For the last 6 weeks, I have been trying to find the time to sit down and write a blog about the challenges of work-life balance and the feeling of overwhelm. As I sit down to write now, after a long day of work and then an important family phone call, the dogs are pushing at my hands over the keyboard letting me know it’s time for their walk. And then there’s dinner. Yes, even life coaches manage overwhelm, overload, and juggling too much.
Overwhelm comes in all shapes and sizes. And quite honestly it touches all of us, young and old, middle-aged, parents with young children, empty nesters, college students, even those on the verge of retirement.
In April, I attended the 24th annual ICAN Women’s Leadership Conference in Omaha, Nebraska. The theme of this year’s conference was “Work/Life Challenge.” Keynote and breakout speakers all centered around the theme of work-life balance and finding time in our lives for work, love and play. One speaker – Brigid Schulte - captured my attention. It turned out I was her escort for the day and I had the privilege of chatting with her in bits and spurts. We walked the halls at the conference, navigated long lines, and found her a quiet spot to recharge before speaking to an audience that spilled out of the breakout room, lining the floor, back walls and even the hallway. Clearly, people wanted to hear what she had to say.
Brigid is an award-winning journalist for the Washington Post, director of the Better Life Lab with the New America Foundation, wife, mother, and daughter and recent author of Overwhelmed: How to Work, Love and Play When No One Has the Time. Brigid was the overly busy mother of two who realized she was living a life of all work and no play and decided to find out why she felt so overwhelmed. Sound familiar?
Brigid spent several years investigating the topic of “busyness” – a way of life that afflicts many of us in the U.S. Her book maps out the policies and societal pressures that are literally shredding our leisure time into what she calls, useless bits of “time confetti” and urges us to examine what it means to create a well-lived life. Americans are some of the most anxious and overwhelmed people, according to Schulte’s research. What does it cost individuals, families, communities, businesses and even the economy? How can we feel less scattered, making life more meaningful—with time for work, love and play?
Neuroscientists at the Yale Stress Center, says Schulte, discovered that “overwhelm” can physically shrink the thinking brain. Operating under so much continued stress, the prefrontal lobe begins to shut down. A different group of neuroscientists at Harvard found that people’s gray matter expanded after only 8 weeks when they practiced meditation and yoga for as little as 27 minutes a day. The point, says Schulte, is that overwhelm never goes away. But, you can change how you think about it. Changing your perspective and focusing on the present can make your brain grow. “As the brain grows,” says Schulte,” the better you are able to see the swirl of overwhelm without getting swept away by it."
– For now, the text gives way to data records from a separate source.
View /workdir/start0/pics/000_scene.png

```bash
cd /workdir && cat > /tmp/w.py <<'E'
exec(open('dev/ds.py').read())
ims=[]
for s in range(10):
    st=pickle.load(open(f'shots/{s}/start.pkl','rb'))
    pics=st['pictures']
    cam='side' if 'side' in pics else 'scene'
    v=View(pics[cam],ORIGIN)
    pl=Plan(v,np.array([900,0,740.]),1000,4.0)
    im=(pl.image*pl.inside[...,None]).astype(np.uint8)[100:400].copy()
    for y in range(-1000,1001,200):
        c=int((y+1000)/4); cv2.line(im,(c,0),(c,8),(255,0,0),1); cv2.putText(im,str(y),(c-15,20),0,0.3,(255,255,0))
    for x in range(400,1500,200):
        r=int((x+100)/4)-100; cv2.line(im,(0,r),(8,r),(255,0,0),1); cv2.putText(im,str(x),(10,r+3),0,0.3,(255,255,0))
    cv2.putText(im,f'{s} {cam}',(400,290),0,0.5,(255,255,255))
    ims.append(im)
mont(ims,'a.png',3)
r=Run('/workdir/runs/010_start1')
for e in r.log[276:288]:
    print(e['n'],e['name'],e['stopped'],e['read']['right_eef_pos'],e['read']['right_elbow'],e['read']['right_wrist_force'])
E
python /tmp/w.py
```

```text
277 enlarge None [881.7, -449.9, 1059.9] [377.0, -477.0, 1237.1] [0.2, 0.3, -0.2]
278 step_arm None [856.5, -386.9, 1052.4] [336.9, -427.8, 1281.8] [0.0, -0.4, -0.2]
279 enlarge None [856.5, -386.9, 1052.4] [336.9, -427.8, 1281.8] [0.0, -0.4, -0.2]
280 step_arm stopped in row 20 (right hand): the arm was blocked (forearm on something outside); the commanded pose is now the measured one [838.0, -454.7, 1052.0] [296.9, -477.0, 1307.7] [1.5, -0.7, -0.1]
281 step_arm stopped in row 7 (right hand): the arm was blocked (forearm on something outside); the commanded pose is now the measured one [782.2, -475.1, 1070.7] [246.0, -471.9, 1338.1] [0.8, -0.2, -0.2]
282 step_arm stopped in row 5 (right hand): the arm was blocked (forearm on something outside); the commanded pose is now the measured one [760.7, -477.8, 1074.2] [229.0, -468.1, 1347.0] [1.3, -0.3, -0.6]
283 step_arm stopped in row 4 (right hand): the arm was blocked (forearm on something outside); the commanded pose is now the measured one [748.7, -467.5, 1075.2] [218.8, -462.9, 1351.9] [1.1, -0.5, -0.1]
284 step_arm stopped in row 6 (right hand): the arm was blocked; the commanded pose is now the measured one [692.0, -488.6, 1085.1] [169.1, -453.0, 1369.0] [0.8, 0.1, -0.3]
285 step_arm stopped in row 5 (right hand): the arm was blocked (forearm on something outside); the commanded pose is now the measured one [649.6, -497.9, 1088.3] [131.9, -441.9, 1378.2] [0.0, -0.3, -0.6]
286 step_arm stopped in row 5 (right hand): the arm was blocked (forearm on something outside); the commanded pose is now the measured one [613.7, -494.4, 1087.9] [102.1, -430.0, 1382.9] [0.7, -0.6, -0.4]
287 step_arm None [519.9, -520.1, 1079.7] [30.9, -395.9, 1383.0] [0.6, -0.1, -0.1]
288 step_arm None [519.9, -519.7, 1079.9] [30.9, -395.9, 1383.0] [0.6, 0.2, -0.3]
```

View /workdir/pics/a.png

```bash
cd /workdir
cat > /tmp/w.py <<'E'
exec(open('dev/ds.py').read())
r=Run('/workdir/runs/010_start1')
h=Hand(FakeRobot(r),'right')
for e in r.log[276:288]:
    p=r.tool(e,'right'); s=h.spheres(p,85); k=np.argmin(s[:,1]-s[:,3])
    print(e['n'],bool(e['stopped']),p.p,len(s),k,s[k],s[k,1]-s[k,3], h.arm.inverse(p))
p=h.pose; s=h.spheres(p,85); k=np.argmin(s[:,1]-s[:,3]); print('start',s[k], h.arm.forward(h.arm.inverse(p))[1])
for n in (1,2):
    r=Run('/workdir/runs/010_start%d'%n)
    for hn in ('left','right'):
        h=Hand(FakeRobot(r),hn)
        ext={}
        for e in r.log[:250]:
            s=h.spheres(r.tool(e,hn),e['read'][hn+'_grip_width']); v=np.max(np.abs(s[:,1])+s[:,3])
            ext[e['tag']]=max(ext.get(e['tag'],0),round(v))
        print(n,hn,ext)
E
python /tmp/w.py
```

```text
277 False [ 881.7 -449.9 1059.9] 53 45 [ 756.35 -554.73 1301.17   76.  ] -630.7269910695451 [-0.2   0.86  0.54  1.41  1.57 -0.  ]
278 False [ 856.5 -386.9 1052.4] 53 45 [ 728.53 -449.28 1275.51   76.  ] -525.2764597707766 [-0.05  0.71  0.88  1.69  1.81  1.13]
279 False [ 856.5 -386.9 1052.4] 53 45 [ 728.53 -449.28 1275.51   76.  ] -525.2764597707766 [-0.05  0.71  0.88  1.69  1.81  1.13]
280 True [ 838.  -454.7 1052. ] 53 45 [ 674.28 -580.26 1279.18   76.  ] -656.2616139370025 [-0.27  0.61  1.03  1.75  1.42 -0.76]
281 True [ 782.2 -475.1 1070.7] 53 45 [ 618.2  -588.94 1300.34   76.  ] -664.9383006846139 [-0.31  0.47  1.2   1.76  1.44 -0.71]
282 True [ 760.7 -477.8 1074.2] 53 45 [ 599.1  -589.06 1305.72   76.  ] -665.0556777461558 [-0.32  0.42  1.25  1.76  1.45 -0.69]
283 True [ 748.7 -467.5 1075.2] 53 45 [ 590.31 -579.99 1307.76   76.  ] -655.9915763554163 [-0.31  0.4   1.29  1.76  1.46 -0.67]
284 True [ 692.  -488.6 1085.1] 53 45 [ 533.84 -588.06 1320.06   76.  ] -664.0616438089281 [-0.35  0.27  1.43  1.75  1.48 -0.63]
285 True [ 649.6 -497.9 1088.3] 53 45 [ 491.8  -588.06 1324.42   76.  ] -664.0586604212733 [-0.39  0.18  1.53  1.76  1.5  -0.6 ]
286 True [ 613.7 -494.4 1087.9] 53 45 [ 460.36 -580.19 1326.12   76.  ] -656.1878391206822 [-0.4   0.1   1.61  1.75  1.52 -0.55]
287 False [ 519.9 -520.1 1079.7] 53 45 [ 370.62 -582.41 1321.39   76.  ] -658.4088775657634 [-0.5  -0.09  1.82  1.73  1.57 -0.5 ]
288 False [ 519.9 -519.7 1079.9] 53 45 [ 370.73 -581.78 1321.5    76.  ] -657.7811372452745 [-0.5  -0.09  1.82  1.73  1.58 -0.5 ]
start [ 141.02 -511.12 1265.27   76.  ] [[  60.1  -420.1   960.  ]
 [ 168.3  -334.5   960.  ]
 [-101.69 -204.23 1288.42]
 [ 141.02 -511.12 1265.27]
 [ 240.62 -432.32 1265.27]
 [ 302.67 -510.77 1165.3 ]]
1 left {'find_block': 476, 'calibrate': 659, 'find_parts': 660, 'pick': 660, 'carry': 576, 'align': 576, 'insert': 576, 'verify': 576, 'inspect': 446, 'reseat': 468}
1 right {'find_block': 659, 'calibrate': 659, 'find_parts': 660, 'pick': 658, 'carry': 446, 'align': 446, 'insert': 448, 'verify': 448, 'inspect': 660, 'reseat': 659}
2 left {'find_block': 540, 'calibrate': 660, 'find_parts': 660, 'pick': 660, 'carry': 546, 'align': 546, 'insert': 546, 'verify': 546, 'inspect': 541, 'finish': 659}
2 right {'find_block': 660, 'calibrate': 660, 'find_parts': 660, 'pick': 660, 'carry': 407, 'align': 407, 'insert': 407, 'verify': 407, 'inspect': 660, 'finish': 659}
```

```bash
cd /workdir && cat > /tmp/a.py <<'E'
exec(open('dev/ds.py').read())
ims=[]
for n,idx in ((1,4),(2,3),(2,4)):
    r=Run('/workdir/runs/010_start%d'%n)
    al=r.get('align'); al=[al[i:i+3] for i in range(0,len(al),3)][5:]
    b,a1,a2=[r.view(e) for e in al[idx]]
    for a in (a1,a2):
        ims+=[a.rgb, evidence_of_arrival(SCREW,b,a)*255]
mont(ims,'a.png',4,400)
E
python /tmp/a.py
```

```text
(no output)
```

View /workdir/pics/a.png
“Getting out of the overwhelm”, says Tara Brach, a mindfulness expert interviewed by Schulte, “means waking up. Waking up to life. Waking up to the fact that it is fleeting. Because when you forget, I’ll remind you that life is going to be over quickly and that this is an amazingly beautiful day.”
DO ONE THING
As you ponder what you need in order to calm your overwhelm, here are a some of my favorite tips from Brigid Schulte to get you started. For more suggestions about how to turn your time confetti into time serenity, grab a copy of her book and read it!
Work
- Doing good work, having time for family and enjoying meaningful relationships, as well as getting a space to refresh the soul is about having a good life – it's not a mom issue, its an equity issue!
- “Overwhelm” happens when a lack of control and unpredictability in work (or life) couple with anxiety.
Love
- When you make decisions about life & love, check your unconscious bias. Are you favoring the male partner’s career for fear he would suffer more if he left the workplace or cut back? Ask questions to see if its true.
- Create systems and automate family routines to cut down on issues – and share the load!
Play
- Make time for silence every day – even if its just taking 5 breaths.
- Try something new to get your of your comfort zone.